The Huawei Watch 3 and Huawei Watch 3 Pro are the company’s first smartwatches that run its proprietary HarmonyOS operating system. In principle, it is the third operating system Huawei has used for its smartwatches, which previously ran Google’s Android Wear (now Wear OS) before installing its own LiteOS software with more current models.

Despite the new operating system, the Watch 3 retains many of the same functions as Huawei’s prior wearables. There is also support for video calling via Huawei’s own MeeTime service, as well as a new home screen that now consists of a watchOS-style grid of applications rather than a list.

Moreover, in spite of being labelled as a HarmonyOS device, the Watch 3’s high battery life implies that its operating system is fundamentally different from the version of HarmonyOS. Huawei is deploying on its new tablets, and may have more in common with LiteOS on earlier Huawei watches.
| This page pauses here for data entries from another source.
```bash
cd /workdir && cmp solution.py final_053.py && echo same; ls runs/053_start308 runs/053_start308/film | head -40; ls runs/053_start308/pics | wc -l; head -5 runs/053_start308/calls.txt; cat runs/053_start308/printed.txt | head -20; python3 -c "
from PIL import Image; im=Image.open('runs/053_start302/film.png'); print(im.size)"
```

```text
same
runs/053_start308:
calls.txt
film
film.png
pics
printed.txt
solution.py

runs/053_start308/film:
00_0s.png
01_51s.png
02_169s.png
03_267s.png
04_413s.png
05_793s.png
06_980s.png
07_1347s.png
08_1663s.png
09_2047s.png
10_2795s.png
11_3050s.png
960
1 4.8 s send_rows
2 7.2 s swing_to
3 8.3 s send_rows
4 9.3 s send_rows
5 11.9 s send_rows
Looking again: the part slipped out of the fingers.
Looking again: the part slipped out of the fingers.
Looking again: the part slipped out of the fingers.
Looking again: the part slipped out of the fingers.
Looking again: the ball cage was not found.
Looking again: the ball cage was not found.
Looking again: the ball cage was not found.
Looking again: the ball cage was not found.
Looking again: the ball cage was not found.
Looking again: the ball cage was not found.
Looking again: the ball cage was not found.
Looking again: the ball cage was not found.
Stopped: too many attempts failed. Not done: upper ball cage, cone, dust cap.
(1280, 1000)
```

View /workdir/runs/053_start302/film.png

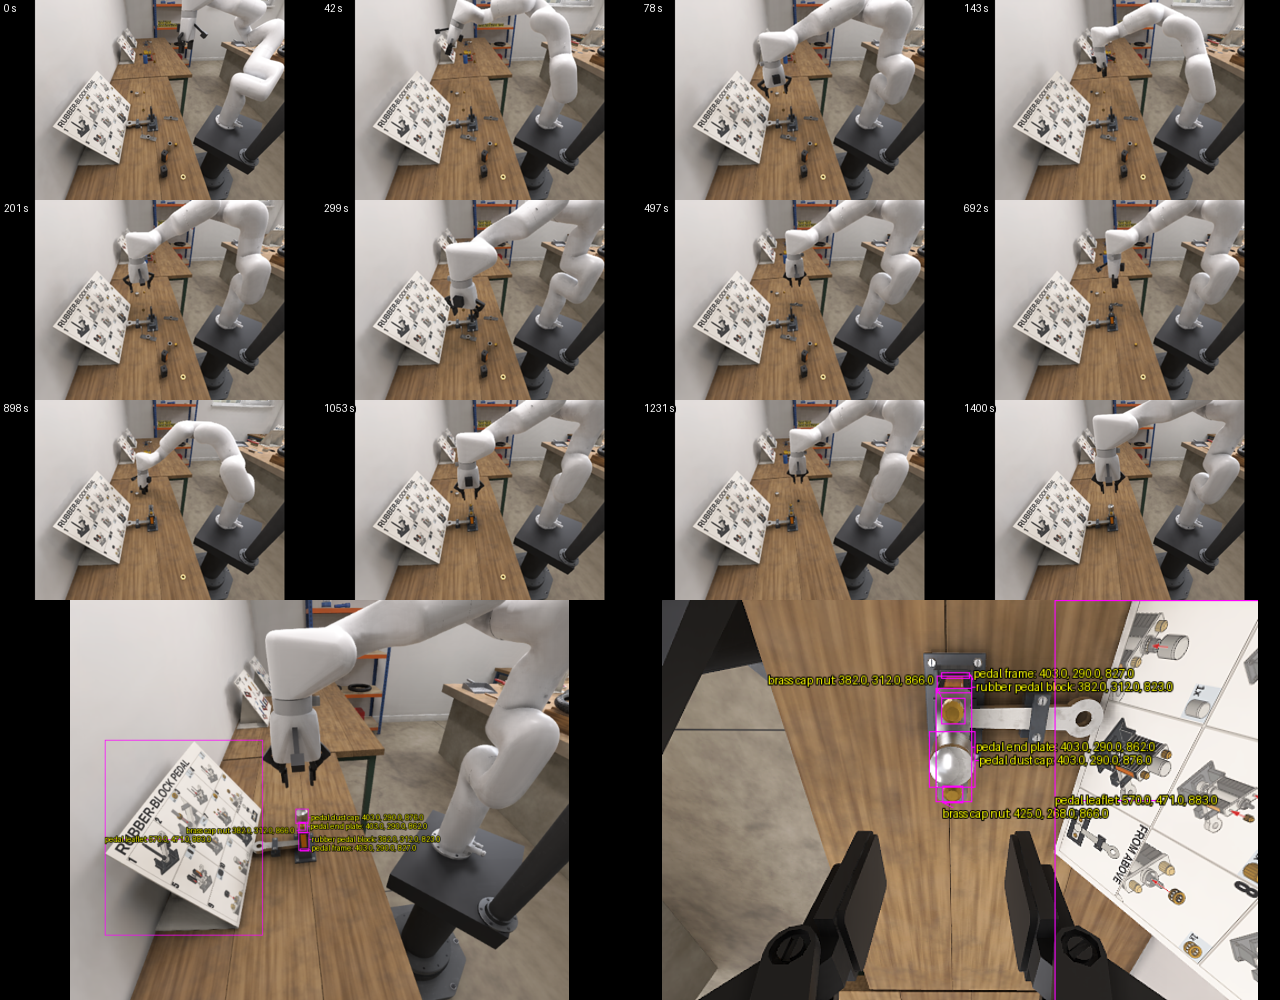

Huawei declined to comment on any similarities between HarmonyOS and its existing operating systems.

The design of the Watch 3 is similar to that of Huawei’s prior smart watches. It has a 1.43-inch circular OLED display with a refresh rate of 60Hz and a peak brightness of 1000 nits. Because the display is edge-to-edge, this smartwatch does not have a rotating bezel. Instead, it is controlled by a spinning crown, much like an Apple Watch. The watch comes in several forms, including an “active” variant with a rubber strap, a “classic” model with leather, and a “elite” model with a metal band.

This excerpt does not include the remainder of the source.